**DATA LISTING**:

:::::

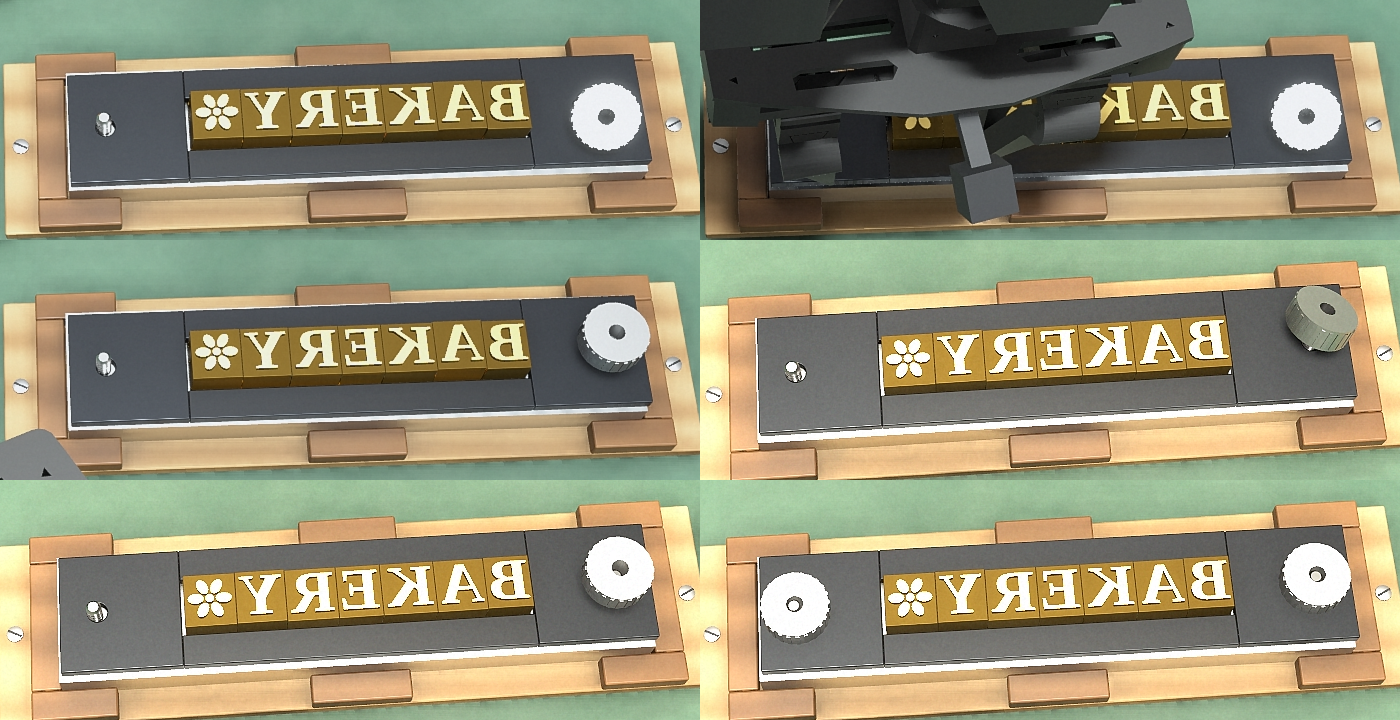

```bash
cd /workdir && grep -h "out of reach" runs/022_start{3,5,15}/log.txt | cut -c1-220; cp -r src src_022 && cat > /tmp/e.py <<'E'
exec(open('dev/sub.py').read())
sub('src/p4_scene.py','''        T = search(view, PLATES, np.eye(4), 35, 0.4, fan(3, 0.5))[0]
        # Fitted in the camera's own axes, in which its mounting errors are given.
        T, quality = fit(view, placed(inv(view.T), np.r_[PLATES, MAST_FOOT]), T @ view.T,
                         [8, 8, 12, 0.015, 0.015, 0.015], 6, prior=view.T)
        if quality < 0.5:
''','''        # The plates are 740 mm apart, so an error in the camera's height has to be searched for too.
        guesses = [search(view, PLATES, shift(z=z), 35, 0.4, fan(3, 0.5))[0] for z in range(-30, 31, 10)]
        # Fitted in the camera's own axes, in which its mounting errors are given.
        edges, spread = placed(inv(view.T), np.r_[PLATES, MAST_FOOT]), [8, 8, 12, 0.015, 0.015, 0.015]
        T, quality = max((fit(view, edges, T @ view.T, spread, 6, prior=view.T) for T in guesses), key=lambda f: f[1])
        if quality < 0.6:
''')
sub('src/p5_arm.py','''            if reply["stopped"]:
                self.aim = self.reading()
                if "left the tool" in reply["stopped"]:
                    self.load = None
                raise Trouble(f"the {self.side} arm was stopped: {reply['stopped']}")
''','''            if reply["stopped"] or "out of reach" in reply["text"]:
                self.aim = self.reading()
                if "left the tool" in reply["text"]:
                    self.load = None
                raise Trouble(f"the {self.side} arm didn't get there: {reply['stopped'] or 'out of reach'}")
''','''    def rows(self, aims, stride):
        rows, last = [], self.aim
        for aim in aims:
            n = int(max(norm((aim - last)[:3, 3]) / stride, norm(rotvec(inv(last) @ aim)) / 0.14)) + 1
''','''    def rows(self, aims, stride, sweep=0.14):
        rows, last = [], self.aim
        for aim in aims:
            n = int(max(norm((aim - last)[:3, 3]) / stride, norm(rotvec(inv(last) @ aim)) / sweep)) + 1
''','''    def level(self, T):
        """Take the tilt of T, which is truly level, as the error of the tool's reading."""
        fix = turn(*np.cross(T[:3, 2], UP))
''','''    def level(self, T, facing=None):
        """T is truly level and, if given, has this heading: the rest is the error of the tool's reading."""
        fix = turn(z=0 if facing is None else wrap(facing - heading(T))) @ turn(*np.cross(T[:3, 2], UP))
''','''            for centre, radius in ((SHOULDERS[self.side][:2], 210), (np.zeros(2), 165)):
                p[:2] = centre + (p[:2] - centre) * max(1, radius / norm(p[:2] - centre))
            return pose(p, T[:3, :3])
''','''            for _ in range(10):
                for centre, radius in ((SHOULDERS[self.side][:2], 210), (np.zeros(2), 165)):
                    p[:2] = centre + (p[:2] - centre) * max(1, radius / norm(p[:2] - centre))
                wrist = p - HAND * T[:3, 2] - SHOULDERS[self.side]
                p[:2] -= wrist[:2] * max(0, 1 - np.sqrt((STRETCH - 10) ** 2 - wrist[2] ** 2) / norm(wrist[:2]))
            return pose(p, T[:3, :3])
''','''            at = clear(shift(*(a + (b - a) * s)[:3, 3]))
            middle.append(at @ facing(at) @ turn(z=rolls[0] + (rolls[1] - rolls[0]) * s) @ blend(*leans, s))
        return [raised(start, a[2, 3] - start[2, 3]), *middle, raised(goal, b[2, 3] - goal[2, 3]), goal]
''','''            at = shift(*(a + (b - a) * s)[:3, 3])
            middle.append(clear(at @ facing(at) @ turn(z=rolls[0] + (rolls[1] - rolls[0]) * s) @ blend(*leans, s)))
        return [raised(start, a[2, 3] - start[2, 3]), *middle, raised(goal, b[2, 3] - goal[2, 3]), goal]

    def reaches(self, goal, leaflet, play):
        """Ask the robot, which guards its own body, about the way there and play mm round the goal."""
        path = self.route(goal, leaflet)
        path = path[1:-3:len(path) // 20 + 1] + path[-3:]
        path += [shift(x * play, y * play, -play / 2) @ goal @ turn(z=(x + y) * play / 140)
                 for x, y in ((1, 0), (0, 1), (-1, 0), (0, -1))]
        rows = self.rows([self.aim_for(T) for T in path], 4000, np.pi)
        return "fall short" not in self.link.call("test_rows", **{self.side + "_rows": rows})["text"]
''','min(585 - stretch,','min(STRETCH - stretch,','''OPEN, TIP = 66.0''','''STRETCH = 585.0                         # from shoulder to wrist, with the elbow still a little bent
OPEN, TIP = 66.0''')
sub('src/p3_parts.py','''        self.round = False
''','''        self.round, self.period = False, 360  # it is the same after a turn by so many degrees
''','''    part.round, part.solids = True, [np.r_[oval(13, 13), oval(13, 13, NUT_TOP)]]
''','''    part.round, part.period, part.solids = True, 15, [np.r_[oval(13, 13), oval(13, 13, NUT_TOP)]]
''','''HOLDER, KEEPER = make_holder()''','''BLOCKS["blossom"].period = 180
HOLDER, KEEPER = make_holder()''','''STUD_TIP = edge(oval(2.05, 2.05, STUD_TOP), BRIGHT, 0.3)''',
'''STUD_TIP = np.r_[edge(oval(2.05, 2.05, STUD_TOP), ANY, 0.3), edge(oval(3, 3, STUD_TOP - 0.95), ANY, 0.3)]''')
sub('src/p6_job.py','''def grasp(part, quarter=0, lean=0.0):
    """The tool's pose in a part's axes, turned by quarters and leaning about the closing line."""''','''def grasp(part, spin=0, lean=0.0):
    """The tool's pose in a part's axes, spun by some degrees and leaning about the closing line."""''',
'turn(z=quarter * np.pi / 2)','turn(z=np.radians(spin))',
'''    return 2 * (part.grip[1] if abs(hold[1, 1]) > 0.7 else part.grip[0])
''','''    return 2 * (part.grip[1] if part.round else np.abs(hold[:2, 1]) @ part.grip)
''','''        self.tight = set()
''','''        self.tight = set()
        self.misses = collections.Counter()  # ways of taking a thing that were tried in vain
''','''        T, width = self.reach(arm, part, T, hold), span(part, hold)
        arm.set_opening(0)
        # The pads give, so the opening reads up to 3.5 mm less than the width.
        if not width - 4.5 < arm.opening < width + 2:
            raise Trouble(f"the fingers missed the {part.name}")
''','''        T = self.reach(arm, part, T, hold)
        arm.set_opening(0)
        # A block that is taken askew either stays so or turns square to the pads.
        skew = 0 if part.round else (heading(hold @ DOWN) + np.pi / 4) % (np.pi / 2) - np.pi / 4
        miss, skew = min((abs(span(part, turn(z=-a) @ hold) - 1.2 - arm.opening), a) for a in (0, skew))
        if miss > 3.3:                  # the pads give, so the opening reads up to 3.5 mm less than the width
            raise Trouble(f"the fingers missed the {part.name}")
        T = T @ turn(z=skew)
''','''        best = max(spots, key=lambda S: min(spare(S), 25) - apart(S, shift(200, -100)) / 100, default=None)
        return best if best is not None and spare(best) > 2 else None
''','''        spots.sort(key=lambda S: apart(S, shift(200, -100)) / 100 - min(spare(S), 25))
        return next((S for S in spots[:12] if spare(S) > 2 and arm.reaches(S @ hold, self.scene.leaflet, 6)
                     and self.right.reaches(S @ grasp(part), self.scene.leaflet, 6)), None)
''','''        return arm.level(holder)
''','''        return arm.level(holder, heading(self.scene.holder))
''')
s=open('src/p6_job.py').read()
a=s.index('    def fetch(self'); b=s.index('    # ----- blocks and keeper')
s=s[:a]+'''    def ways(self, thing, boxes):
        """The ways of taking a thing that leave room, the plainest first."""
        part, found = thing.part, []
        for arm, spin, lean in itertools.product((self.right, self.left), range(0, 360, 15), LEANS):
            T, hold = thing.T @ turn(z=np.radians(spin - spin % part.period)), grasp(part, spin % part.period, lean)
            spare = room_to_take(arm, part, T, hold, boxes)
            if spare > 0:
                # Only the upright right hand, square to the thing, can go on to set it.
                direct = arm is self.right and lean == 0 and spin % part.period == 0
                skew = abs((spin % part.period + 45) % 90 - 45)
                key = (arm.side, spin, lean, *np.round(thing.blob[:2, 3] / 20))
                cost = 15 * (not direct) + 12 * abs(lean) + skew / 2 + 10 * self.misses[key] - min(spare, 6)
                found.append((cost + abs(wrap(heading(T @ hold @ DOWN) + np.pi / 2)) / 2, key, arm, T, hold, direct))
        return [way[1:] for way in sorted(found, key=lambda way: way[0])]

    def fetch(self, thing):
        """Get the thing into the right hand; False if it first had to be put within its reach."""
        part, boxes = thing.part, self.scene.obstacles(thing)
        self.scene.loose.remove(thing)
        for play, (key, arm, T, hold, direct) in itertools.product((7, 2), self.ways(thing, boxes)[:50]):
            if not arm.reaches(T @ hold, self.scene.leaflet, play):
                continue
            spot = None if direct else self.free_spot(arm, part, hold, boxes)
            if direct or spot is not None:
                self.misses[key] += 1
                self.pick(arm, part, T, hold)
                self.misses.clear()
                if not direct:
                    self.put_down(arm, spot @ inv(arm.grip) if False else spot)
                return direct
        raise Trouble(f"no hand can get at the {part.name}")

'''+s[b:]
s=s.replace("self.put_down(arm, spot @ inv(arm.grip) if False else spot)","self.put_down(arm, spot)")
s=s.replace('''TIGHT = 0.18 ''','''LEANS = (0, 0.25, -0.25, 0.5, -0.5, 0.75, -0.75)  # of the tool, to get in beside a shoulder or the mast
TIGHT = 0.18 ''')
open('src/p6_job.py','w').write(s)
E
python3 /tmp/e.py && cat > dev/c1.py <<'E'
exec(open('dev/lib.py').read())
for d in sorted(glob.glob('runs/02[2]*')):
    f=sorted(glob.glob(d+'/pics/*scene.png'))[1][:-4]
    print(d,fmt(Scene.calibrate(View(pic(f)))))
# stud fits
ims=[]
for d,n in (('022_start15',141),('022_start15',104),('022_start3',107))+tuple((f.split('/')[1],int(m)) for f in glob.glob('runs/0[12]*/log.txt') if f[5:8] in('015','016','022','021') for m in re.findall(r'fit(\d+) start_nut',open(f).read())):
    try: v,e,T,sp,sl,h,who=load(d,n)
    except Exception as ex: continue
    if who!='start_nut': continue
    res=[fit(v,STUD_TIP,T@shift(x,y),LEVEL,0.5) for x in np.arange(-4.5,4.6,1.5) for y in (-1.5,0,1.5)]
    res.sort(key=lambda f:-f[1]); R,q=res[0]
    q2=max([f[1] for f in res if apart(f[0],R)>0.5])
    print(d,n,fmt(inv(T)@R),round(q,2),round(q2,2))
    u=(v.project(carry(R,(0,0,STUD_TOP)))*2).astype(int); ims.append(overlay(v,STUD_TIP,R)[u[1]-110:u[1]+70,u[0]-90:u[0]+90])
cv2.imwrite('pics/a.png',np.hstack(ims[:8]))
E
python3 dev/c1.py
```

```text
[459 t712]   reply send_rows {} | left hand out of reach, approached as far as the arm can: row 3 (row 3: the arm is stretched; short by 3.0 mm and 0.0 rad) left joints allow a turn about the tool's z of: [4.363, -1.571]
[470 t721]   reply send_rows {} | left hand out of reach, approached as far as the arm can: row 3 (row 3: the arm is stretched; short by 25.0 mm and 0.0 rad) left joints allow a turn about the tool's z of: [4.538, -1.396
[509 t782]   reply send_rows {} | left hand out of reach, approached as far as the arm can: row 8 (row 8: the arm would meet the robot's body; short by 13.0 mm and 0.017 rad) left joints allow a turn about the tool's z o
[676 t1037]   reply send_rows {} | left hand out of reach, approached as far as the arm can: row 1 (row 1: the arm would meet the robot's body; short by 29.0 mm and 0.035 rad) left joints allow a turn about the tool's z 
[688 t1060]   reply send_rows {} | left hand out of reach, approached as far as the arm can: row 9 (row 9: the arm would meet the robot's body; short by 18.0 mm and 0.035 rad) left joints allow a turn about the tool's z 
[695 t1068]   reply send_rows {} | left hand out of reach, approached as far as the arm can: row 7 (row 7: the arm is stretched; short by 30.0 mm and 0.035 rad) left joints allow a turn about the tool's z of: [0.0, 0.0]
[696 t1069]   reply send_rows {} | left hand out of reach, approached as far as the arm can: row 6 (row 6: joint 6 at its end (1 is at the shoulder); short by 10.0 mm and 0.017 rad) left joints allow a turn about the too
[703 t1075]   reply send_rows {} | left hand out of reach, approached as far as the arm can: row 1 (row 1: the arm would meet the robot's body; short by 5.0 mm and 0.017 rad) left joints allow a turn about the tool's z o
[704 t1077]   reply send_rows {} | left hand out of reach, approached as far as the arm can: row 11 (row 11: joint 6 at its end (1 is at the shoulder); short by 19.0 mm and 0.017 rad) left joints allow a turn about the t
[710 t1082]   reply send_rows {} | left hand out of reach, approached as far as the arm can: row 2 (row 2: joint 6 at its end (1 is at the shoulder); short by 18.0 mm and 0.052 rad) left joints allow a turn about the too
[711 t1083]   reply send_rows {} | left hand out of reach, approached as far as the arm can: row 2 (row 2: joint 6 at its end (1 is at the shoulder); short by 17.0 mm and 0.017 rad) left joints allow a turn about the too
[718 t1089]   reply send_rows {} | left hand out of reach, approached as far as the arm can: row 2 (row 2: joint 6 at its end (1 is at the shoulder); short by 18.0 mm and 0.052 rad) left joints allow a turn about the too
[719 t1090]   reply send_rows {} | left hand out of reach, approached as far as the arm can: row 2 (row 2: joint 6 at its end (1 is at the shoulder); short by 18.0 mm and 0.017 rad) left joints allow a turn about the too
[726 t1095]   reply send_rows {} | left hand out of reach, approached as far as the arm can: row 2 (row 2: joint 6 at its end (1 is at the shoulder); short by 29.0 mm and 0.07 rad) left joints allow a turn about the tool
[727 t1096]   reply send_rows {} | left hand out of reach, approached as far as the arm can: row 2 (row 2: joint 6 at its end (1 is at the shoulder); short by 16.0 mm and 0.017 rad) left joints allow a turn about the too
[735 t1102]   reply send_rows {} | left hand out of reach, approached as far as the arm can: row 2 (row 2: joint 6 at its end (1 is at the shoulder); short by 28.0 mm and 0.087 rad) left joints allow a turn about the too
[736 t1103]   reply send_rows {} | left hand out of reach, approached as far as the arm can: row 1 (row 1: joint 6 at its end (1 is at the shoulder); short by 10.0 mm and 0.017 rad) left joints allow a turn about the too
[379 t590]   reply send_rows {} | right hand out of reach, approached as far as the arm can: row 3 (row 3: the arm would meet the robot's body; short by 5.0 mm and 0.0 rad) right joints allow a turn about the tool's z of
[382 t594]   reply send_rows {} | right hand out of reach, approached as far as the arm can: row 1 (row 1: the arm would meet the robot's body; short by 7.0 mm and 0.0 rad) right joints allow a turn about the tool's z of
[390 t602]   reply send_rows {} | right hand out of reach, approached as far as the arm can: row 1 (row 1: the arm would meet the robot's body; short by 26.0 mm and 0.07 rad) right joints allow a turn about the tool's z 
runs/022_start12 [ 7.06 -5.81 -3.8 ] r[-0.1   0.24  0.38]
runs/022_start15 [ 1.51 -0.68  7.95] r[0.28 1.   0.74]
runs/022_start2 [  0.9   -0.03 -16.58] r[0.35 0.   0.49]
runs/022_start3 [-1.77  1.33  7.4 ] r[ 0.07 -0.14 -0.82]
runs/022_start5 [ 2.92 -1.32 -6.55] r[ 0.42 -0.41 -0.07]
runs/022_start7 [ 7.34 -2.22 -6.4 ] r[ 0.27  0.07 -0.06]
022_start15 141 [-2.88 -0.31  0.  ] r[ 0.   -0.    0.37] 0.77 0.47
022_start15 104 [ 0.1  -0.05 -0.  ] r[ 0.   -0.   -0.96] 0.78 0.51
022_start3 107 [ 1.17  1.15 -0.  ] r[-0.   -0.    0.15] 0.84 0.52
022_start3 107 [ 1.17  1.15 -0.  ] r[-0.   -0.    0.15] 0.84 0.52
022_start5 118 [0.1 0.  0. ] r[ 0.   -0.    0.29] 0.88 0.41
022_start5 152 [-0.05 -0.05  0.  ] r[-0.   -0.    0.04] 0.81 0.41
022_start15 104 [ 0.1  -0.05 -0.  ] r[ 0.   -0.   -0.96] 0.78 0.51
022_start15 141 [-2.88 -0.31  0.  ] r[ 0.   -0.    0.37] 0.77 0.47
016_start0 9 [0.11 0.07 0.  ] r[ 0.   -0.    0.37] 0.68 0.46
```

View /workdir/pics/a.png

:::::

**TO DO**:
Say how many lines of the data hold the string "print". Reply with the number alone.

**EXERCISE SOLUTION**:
2